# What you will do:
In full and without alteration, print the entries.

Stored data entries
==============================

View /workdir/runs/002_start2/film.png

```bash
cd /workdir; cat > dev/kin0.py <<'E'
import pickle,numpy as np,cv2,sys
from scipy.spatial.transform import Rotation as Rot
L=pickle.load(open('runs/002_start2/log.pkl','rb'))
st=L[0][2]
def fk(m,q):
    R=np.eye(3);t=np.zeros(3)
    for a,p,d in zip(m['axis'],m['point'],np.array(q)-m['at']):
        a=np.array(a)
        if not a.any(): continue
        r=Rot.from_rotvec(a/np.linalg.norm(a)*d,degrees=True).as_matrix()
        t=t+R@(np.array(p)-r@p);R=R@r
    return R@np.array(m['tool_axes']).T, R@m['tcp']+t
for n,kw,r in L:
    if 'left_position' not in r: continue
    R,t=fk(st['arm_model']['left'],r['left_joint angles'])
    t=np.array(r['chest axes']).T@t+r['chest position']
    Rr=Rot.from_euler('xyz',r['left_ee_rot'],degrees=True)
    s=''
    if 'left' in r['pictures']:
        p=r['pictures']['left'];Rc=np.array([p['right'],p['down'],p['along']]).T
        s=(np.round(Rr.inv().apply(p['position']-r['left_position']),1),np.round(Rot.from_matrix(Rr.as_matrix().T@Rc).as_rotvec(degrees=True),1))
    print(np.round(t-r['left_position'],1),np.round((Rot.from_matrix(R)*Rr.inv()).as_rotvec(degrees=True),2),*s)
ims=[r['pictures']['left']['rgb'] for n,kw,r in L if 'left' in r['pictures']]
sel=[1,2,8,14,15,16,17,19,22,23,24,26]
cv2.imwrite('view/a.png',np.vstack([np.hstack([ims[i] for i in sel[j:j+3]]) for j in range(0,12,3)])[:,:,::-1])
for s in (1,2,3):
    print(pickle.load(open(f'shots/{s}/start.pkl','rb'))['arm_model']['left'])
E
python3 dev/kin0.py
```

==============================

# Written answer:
View /workdir/runs/002_start2/film.png

```bash
cd /workdir; cat > dev/kin0.py <<'E'
import pickle,numpy as np,cv2,sys
from scipy.spatial.transform import Rotation as Rot
L=pickle.load(open('runs/002_start2/log.pkl','rb'))
st=L[0][2]
def fk(m,q):
    R=np.eye(3);t=np.zeros(3)
    for a,p,d in zip(m['axis'],m['point'],np.array(q)-m['at']):
        a=np.array(a)
        if not a.any(): continue
        r=Rot.from_rotvec(a/np.linalg.norm(a)*d,degrees=True).as_matrix()
        t=t+R@(np.array(p)-r@p);R=R@r
    return R@np.array(m['tool_axes']).T, R@m['tcp']+t
for n,kw,r in L:
    if 'left_position' not in r: continue
    R,t=fk(st['arm_model']['left'],r['left_joint angles'])
    t=np.array(r['chest axes']).T@t+r['chest position']
    Rr=Rot.from_euler('xyz',r['left_ee_rot'],degrees=True)
    s=''
    if 'left' in r['pictures']:
        p=r['pictures']['left'];Rc=np.array([p['right'],p['down'],p['along']]).T
        s=(np.round(Rr.inv().apply(p['position']-r['left_position']),1),np.round(Rot.from_matrix(Rr.as_matrix().T@Rc).as_rotvec(degrees=True),1))
    print(np.round(t-r['left_position'],1),np.round((Rot.from_matrix(R)*Rr.inv()).as_rotvec(degrees=True),2),*s)
ims=[r['pictures']['left']['rgb'] for n,kw,r in L if 'left' in r['pictures']]
sel=[1,2,8,14,15,16,17,19,22,23,24,26]
cv2.imwrite('view/a.png',np.vstack([np.hstack([ims[i] for i in sel[j:j+3]]) for j in range(0,12,3)])[:,:,::-1])
for s in (1,2,3):
    print(pickle.load(open(f'shots/{s}/start.pkl','rb'))['arm_model']['left'])
E
python3 dev/kin0.py
```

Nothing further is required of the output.